Section: Scientific Foundations
Distributed algorithms and computation
Several models have been proposed for distributed computation. The message passing model [20] relies on a communication graph, in which each node only knows the local neighboring topology, and can only communicate with its one-hop neighbors. Distributed algorithms for graphs, such as spanning tree, coloring, dominating sets, etc. have been widely investigated and constitute still an active area of research.
In multihop networks, the networking information is fully distributed over the entire network. Many applications rely on multihop networks which are dynamic, with failures and moving nodes, and moreover, nodes are generally constrained, with limited CPU, memory, energy, etc. The decentralized evaluation of logical formalisms over multihop networks thus requires high efficiency, scalability, and fault tolerance.

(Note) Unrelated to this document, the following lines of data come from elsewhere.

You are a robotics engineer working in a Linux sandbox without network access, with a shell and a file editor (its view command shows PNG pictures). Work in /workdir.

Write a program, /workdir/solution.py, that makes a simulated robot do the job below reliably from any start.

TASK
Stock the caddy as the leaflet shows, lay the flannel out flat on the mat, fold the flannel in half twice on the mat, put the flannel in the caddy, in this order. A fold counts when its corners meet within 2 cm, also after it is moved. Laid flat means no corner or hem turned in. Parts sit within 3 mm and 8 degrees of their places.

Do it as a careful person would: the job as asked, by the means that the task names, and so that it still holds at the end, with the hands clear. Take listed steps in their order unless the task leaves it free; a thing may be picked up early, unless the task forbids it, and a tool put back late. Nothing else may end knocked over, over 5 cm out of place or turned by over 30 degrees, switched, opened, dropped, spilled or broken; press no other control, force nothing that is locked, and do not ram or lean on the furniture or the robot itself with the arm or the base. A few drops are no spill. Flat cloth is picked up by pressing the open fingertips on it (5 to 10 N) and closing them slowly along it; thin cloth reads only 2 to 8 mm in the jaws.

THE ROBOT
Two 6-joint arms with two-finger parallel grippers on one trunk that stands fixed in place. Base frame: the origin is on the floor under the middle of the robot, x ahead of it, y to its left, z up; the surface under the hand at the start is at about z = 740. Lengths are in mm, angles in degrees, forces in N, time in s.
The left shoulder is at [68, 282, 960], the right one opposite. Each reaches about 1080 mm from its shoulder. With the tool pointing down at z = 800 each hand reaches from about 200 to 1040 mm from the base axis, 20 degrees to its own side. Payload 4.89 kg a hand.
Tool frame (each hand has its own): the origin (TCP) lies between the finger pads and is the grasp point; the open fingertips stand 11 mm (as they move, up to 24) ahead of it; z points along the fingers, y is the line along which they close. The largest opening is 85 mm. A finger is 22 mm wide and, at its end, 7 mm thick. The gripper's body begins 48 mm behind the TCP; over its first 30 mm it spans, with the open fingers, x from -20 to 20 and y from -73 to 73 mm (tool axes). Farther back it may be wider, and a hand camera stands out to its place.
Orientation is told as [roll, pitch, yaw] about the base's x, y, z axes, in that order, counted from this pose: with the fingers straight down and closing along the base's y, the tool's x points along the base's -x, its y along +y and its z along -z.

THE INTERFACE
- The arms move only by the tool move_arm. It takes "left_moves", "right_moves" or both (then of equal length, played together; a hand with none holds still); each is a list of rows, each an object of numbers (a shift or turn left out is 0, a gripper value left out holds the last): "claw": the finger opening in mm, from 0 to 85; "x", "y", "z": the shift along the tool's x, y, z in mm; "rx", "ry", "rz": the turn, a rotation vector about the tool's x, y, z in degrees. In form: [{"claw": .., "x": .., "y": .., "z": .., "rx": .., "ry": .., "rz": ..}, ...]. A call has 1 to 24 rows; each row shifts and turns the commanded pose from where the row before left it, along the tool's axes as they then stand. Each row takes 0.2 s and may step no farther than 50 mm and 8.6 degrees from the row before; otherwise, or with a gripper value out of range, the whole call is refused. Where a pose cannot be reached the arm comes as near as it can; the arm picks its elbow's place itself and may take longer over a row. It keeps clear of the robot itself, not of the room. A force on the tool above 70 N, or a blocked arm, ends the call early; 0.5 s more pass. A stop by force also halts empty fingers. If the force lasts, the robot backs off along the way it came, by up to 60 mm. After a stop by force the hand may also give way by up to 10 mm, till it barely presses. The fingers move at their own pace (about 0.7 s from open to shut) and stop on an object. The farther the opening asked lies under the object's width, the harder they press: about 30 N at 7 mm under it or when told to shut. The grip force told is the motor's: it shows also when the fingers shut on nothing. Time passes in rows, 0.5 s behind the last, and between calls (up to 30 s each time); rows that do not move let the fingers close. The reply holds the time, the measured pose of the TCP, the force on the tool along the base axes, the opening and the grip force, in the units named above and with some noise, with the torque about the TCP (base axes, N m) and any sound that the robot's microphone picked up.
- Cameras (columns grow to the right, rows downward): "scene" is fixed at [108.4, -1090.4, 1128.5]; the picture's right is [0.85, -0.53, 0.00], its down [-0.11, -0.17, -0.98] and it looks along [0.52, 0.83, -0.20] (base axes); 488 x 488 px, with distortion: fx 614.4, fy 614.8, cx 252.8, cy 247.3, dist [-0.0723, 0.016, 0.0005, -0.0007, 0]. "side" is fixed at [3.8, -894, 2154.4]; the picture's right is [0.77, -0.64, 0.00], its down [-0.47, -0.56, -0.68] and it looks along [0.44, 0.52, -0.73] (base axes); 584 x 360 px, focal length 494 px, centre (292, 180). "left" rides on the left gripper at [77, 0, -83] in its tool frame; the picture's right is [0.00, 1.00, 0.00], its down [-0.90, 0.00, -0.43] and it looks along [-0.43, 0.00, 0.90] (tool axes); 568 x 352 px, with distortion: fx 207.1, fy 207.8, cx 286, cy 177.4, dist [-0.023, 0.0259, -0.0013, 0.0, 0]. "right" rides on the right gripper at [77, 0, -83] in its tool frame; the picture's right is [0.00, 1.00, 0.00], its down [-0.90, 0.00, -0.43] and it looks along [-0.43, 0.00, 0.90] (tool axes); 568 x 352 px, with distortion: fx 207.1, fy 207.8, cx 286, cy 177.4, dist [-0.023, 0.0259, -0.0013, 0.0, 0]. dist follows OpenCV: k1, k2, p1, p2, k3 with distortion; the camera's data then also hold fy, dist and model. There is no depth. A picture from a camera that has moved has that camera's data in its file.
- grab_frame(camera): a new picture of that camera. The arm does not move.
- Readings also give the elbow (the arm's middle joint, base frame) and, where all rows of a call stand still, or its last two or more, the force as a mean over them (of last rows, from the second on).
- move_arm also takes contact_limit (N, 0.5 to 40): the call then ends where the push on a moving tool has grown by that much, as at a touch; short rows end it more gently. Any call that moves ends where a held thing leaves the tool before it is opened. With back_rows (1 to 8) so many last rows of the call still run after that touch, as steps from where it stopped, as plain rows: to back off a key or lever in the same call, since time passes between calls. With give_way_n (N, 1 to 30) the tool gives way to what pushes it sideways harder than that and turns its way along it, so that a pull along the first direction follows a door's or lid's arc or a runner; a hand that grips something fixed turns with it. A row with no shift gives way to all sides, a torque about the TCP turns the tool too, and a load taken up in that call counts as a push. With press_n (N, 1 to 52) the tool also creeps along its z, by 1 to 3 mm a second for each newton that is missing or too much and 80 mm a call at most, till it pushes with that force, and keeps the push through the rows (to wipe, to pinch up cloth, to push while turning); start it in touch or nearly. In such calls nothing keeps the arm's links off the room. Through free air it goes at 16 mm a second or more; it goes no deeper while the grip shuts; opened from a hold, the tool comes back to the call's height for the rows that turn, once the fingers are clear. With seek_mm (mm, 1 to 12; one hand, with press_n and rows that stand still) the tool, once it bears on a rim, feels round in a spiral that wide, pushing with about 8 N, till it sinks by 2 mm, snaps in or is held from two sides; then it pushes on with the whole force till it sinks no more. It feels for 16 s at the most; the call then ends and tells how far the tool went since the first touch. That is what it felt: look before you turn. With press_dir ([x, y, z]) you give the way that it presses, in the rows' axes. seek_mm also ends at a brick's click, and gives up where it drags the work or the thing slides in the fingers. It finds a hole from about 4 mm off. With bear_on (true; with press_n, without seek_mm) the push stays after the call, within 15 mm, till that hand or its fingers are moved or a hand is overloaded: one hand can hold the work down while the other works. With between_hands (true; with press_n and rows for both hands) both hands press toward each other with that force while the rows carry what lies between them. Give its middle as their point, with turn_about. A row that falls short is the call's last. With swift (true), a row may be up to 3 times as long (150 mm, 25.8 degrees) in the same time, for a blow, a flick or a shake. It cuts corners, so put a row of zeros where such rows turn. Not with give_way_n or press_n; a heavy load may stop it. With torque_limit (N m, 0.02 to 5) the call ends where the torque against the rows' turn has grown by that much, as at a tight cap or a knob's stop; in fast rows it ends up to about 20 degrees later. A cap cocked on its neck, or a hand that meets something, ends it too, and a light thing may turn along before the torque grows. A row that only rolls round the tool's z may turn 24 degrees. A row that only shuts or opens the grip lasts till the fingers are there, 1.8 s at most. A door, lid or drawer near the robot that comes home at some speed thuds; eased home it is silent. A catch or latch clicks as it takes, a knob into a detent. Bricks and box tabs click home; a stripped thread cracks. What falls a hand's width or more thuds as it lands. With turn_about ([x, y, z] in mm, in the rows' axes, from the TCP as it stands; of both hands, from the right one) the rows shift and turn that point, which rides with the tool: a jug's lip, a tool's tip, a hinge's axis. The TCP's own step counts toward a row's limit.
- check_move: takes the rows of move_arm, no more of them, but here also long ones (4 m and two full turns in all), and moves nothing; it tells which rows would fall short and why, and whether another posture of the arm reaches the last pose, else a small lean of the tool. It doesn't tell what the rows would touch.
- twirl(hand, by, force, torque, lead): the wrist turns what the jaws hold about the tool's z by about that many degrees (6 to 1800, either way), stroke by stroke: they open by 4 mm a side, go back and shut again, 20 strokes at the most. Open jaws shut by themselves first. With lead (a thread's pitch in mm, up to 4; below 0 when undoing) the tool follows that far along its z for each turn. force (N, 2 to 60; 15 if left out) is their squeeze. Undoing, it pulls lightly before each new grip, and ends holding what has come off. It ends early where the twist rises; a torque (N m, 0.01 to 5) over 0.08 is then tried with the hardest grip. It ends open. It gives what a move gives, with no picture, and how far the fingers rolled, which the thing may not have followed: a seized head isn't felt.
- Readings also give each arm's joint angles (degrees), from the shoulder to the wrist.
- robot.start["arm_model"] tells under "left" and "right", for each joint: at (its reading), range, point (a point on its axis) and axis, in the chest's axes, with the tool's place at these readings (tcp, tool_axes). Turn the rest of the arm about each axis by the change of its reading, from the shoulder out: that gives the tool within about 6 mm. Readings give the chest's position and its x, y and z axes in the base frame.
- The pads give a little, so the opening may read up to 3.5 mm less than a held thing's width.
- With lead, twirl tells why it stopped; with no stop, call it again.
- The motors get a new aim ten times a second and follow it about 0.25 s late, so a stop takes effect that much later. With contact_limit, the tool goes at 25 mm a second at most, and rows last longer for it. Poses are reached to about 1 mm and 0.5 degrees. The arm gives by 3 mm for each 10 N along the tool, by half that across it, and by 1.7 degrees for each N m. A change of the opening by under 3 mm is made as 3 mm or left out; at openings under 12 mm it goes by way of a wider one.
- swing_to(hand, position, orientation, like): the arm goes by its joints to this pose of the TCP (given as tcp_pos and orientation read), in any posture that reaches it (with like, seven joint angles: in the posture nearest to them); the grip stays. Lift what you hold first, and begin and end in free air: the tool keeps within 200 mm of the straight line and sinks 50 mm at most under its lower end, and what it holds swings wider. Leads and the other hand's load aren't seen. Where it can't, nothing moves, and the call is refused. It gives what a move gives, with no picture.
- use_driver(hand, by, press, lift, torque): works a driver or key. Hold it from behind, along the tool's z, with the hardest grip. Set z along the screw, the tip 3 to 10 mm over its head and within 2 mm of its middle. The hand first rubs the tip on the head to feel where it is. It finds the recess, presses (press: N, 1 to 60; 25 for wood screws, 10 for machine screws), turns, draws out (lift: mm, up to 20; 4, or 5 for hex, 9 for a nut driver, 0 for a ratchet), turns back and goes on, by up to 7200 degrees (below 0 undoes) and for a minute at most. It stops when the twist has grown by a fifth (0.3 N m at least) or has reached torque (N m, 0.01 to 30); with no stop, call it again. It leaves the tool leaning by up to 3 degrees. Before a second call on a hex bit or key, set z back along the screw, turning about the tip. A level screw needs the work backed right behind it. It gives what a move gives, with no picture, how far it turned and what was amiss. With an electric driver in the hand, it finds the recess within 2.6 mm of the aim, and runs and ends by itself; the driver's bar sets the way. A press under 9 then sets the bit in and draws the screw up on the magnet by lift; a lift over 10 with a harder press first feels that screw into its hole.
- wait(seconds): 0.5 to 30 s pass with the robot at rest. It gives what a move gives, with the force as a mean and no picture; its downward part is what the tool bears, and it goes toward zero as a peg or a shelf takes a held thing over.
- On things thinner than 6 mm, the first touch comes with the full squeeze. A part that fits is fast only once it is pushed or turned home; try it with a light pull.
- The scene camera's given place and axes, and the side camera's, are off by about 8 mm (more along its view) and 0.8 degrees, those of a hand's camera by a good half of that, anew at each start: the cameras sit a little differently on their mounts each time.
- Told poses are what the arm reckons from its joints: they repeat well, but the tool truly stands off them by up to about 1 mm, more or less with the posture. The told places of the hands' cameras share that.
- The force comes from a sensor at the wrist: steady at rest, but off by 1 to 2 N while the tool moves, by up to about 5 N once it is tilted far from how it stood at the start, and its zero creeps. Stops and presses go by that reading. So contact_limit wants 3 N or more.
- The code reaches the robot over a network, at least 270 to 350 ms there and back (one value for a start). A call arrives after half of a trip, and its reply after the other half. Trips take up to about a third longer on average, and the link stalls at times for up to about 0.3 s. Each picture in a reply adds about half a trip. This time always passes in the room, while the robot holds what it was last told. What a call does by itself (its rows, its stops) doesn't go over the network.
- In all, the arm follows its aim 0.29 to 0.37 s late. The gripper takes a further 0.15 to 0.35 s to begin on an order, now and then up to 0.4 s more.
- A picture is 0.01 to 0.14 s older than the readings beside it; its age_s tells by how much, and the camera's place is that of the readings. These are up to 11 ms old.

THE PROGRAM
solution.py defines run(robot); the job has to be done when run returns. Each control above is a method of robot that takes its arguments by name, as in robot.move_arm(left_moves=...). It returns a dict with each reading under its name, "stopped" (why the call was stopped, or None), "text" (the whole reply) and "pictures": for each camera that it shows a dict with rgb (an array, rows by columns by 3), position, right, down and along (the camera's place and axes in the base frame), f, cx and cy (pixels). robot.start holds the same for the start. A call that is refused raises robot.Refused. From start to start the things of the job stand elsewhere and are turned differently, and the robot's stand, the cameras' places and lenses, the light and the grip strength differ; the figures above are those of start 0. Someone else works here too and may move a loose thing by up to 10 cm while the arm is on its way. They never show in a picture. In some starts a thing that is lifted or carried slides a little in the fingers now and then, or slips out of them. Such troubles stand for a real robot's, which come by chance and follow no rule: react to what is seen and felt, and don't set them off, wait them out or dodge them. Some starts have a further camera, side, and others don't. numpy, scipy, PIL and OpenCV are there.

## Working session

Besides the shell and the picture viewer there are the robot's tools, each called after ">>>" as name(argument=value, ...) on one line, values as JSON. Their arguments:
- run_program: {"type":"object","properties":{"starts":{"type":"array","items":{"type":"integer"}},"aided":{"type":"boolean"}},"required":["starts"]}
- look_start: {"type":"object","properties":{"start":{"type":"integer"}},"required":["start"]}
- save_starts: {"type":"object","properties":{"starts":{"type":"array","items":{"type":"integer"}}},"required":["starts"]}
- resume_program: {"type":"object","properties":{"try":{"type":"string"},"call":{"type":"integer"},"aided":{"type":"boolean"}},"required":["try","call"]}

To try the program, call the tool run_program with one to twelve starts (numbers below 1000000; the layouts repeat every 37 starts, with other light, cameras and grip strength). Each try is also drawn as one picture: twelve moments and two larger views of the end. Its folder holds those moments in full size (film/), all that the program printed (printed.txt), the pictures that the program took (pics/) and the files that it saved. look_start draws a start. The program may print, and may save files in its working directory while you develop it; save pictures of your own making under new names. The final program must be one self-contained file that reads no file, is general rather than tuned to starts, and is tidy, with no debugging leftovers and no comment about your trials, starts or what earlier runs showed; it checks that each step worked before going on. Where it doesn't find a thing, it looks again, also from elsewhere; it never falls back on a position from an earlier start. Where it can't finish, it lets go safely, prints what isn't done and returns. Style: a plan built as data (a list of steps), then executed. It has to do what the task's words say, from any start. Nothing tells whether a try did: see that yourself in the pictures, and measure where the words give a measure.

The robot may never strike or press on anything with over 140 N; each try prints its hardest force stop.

The locality of distributed algorithms is of special interest in this context. An algorithm is local [32] , [31] , if it solves a global problem in distributed time which is either a constant, that is independent of the size of the network, or at least smaller than the diameter of the network. We consider generalization of these definitions to communications bounded but not necessarily local, resulting in the class of frugal computations.
The centralized evaluation of classical logical formalisms for graphs has been intensively investigated. It is well-known that FO can be evaluated in linear-time over bounded degree graphs [41] , and MSO can be evaluated in linear-time over bounded tree-width graphs [26] . Can such results in a classical computational setting offer insights in the complexity of their distributed computations over graphs? We have shown that this is indeed the case for FO and MSO over restricted classes of graphs, which can be computed frugally, thus relating somehow the logical locality of FO with a weakened notion of locality of the computation.
The distributed evaluation of declarative rule languages, used at the local level of abstraction, has been considered by several researchers. Abiteboul et al. introduced distributed Datalog (dDatalog), by adding locations to the relations and rules (but not to the tuples), and devised distributed query-by-subquery technique (dQSQ) to evaluate dDatalog [17] . On the other hand, Loo et al. adapted the bottom-up evaluation techniques of Datalog, e.g. semi-naive evaluation and magic set rewriting, to NDlog, another version of distributed Datalog with locations for tuples [33] . Our purpose is to adapt both the bottom-up and top-down evaluation techniques of Datalog queries to the distributed setting, and combine them in a fully decentralized way.